Whether Deborah Phelps (now a middle school principal) consciously considered all of this when she encouraged her young son Michael’s endless curiosity (as a kid he always “asked 25 zillion questions”), when she deflected the concerns that he was ADHD by agreeing to his young request to come off Ritalin, when she came to the realization that although Michael couldn’t sit straight for a five minute algebra tutorial he would patiently wait “four hours at a meet waiting to swim his five minutes’ worth of races,” or as she watched him this week shatter world records as a now-mature international swimming sensation, her quiet work to nurture his competitive instincts and to channel them into the necessary discipline of sustained practice has paid off in stunning fashion tonight.

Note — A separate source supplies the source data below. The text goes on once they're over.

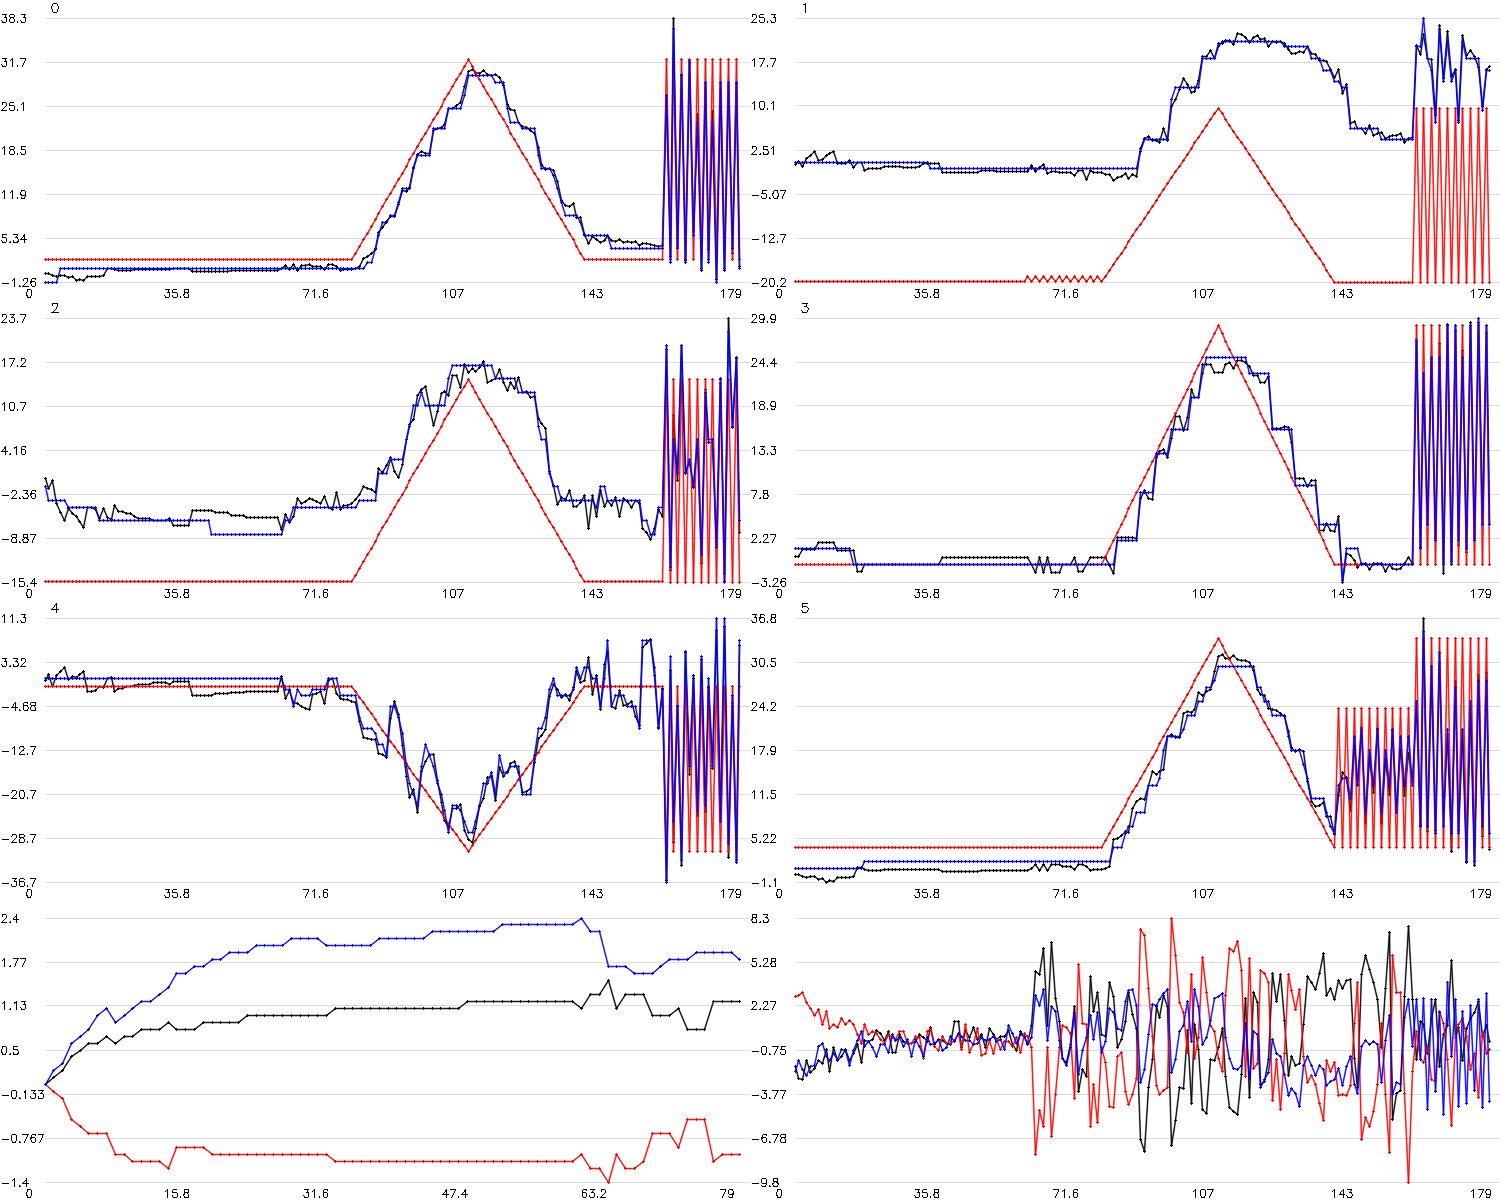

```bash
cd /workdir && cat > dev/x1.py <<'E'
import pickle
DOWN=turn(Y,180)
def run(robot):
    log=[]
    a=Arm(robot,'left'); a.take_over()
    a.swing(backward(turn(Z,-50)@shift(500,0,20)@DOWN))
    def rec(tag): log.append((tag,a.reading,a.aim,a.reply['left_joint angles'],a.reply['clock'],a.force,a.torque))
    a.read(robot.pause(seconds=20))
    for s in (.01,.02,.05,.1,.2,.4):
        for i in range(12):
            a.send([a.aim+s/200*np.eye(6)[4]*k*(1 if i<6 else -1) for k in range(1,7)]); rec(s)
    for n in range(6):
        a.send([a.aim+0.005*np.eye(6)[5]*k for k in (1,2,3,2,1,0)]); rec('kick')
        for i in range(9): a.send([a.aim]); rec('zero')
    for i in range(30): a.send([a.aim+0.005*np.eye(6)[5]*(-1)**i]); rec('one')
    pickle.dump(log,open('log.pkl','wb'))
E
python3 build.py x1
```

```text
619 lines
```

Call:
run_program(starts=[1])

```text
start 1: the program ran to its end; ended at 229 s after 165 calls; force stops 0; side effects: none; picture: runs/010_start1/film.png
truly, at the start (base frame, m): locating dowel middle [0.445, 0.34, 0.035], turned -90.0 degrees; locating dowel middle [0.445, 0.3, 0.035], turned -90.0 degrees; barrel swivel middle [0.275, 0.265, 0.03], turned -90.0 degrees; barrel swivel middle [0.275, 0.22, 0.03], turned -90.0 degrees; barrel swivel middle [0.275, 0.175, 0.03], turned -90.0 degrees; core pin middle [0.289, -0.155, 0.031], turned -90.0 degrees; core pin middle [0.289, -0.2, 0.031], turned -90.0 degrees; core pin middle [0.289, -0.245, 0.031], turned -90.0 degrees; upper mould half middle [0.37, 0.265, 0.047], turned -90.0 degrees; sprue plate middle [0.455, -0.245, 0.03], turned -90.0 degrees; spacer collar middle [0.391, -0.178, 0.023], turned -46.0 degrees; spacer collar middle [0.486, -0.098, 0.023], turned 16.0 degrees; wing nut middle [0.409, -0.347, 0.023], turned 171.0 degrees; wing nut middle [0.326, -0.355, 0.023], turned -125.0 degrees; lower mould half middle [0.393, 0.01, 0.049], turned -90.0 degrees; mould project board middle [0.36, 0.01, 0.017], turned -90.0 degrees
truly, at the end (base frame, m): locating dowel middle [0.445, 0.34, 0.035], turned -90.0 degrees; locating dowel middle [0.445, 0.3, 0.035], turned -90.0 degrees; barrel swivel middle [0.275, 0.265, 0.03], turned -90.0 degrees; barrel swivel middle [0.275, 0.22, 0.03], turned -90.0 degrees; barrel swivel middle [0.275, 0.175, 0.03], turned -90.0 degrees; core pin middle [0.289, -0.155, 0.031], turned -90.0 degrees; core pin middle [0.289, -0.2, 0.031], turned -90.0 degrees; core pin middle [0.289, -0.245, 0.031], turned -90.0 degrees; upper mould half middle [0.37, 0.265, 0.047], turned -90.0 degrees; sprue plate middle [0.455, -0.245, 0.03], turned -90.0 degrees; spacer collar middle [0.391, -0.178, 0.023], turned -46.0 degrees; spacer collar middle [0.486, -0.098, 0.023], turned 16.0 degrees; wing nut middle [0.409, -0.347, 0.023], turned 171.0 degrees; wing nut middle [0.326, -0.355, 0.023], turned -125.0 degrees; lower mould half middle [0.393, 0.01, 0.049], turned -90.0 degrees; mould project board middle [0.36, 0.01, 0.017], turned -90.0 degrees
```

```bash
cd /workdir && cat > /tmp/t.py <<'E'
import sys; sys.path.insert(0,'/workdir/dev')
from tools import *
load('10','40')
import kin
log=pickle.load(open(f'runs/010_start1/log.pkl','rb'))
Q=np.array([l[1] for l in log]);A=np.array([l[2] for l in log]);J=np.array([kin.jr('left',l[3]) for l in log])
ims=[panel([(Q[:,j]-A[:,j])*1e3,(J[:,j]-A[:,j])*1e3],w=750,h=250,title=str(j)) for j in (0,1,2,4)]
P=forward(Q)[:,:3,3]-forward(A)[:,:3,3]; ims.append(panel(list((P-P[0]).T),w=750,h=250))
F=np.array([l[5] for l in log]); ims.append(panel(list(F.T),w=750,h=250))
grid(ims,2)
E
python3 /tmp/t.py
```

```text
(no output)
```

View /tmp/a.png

SOURCES: Kate F. Hays, “The Enhancement of Performance Excellence Among Performing Artists,” Journal of Applied Sport Psychology 14 (2002): 299-312; W. Ray Crozier, “Individual Differences in Artistic Achievement: A Within-Family Case Study,” Creativity Research Journal 15.4 (2003): 311-319; Judith Harackiewicz, Kenneth Barron, John Tauer, Suzanne Carter, and Andrew Elliot, “Short-Term and Long-Term Consequences of Achievement Goals: Predicting Interest and Performance Over Time,” Journal of Educational Psychology 92.2 (2000): 316-330; Charles Murray, Human Accomplishment: The Pursuit of Excellence in the Arts and Sciences [800 B.C. to 1950] (New York: HarperCollins); Denis Dutton, “Of Human Accomplishment,” New Criterion (February 2004): 33-38; Robert Woody, “The Motivations of Exceptional Musicians,” Music Educators Journal (January 2004): 17-21; Michéle Lamont, Jason Kaufman, and Michael Moody, “The Best of the Brightest: Definitions of the Ideal Self Among Prize-Winning Students,” Sociological Forum 15.2 (2000): 187-224.